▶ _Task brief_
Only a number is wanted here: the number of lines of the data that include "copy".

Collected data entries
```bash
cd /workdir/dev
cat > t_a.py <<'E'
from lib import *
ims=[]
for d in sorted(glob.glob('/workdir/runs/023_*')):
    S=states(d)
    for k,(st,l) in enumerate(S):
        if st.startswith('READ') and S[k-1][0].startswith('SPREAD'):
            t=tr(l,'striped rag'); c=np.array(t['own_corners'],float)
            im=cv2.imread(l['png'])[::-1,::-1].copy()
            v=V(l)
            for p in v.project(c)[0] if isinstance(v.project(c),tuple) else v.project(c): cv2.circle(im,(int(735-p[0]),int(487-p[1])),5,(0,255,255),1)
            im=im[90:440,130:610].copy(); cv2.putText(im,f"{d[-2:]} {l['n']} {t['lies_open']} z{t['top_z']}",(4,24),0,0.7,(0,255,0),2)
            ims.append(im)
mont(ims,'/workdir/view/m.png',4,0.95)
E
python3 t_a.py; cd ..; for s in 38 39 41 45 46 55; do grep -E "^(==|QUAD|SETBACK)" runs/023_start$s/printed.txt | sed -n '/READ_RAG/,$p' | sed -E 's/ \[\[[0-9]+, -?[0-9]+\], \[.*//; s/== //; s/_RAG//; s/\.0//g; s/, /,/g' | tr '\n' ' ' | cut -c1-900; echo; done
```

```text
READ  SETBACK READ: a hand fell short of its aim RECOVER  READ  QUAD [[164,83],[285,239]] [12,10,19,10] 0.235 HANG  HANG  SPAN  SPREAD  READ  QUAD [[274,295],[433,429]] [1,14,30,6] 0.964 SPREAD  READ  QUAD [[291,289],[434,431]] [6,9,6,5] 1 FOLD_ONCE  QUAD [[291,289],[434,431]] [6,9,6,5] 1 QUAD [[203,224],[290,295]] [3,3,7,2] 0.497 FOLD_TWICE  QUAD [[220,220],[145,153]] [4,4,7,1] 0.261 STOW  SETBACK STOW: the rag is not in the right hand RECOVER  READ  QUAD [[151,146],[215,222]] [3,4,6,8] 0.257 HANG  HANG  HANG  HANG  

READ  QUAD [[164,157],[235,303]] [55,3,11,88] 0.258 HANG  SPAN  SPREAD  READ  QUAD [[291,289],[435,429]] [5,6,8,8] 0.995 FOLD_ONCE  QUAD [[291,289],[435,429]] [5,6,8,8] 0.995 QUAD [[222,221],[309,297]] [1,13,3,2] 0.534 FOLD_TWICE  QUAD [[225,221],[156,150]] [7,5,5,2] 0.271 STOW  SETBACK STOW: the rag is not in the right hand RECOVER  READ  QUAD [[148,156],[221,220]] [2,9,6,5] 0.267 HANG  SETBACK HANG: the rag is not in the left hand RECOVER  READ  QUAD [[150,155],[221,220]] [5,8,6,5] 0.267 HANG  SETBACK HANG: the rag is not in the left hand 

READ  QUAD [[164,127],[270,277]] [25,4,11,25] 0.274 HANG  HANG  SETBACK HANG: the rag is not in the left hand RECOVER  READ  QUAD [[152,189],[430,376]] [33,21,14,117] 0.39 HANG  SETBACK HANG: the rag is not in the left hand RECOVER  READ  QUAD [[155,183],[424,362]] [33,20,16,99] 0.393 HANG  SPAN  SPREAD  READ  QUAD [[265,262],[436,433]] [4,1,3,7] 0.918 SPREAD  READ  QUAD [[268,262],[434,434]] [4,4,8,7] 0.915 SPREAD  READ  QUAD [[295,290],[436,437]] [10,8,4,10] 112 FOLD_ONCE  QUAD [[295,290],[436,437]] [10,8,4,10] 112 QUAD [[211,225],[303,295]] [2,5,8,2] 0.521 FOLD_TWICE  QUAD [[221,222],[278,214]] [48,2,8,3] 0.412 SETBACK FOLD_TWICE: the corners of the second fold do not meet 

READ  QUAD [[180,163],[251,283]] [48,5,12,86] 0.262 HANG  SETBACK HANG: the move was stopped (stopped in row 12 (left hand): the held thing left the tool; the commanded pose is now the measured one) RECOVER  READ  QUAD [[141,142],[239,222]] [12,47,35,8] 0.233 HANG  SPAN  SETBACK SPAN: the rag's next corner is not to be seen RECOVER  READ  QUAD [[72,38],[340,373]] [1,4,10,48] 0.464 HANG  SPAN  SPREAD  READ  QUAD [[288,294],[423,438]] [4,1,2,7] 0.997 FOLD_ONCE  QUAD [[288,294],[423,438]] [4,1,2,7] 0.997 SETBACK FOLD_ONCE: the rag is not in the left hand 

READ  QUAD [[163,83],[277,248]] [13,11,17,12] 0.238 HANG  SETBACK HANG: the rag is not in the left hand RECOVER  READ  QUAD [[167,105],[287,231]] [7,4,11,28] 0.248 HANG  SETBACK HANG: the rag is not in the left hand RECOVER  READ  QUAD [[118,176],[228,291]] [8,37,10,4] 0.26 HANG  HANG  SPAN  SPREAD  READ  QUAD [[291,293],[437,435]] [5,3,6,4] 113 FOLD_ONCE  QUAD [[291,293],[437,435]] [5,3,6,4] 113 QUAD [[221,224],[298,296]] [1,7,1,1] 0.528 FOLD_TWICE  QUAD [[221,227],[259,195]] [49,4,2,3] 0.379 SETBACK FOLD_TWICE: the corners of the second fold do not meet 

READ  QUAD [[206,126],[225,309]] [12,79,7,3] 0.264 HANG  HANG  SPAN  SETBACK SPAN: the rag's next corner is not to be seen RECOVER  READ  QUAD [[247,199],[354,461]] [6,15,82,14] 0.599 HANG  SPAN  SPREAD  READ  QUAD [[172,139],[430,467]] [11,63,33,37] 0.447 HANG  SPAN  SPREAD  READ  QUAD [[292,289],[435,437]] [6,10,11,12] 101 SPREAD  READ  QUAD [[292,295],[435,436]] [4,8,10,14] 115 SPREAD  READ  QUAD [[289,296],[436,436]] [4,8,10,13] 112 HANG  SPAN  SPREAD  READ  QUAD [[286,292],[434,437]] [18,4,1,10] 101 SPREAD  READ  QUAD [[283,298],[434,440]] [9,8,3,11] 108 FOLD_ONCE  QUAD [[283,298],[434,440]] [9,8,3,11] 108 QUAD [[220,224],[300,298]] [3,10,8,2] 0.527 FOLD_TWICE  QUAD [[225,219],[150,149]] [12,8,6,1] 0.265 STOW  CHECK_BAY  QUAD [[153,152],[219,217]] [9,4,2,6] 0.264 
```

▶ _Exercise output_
2